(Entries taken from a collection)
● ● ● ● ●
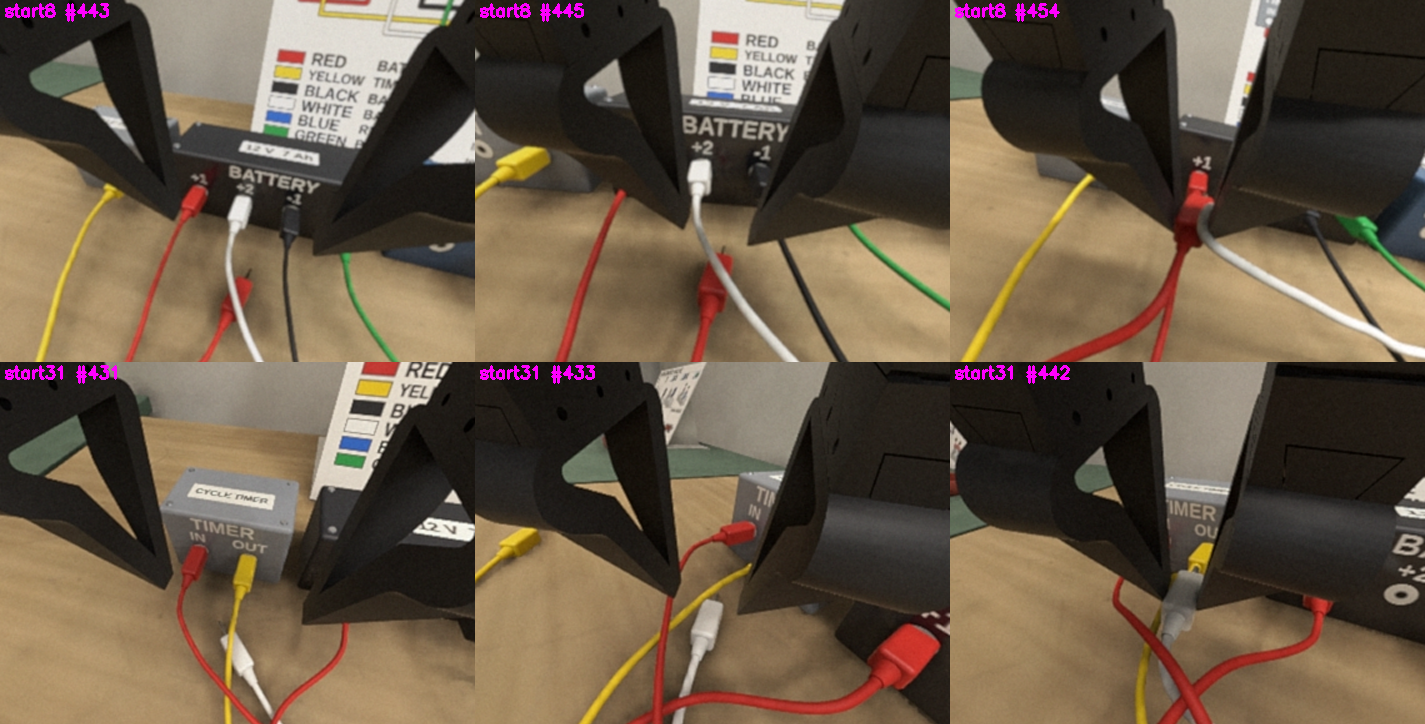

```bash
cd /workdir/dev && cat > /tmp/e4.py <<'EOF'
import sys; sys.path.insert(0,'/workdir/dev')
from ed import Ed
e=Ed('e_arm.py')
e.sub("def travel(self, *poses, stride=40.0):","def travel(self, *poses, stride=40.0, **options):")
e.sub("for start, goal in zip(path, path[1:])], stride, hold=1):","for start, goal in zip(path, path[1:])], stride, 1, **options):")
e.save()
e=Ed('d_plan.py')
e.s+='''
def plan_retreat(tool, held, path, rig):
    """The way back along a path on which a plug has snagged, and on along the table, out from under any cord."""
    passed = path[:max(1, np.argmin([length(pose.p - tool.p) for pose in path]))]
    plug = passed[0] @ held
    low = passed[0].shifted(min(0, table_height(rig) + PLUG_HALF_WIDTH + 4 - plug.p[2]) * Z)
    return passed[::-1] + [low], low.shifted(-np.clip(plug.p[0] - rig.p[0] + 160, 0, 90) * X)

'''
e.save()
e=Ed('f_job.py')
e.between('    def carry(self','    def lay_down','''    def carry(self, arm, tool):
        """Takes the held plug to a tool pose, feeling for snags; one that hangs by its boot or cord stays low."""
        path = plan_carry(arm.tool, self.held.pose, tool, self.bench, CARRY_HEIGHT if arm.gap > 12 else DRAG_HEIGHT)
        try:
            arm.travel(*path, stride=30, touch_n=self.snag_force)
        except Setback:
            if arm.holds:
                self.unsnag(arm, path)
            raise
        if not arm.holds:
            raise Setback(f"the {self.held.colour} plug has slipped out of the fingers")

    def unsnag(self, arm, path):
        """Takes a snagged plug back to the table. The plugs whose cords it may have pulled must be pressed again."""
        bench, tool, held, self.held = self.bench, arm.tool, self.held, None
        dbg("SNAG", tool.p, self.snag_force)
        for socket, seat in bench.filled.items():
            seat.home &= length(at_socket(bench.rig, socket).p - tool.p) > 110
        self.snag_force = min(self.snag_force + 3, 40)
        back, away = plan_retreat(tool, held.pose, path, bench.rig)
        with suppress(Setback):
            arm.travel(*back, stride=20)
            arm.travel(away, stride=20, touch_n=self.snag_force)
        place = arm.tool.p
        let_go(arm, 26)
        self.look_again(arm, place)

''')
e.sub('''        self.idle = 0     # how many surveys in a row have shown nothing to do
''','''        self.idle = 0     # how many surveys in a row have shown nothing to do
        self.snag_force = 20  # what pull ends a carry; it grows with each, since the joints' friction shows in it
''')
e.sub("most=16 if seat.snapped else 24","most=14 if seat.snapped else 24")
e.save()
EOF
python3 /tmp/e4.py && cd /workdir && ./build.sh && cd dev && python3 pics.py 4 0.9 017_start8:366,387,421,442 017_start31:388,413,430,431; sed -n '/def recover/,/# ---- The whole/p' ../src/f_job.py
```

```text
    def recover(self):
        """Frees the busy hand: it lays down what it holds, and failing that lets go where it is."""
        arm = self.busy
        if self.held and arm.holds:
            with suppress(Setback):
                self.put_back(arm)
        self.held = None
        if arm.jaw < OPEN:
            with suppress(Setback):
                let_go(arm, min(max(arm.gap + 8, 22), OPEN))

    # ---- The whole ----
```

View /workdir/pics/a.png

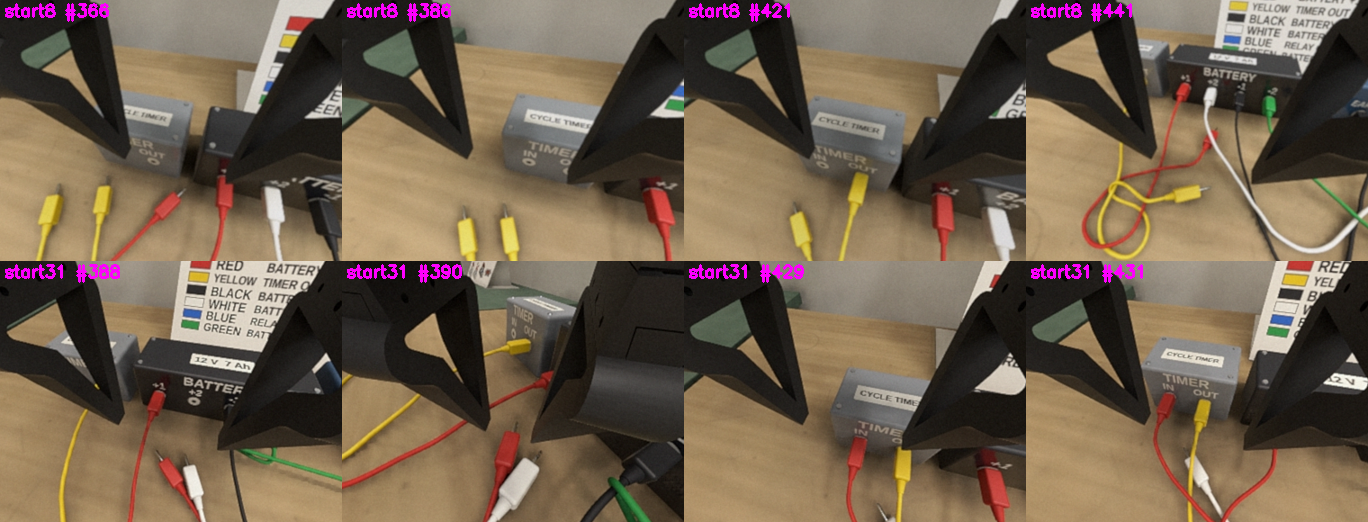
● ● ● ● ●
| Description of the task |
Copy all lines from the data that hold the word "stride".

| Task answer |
e.sub("def travel(self, *poses, stride=40.0):","def travel(self, *poses, stride=40.0, **options):")
e.sub("for start, goal in zip(path, path[1:])], stride, hold=1):","for start, goal in zip(path, path[1:])], stride, 1, **options):")
            arm.travel(*path, stride=30, touch_n=self.snag_force)
            arm.travel(*back, stride=20)
            arm.travel(away, stride=20, touch_n=self.snag_force)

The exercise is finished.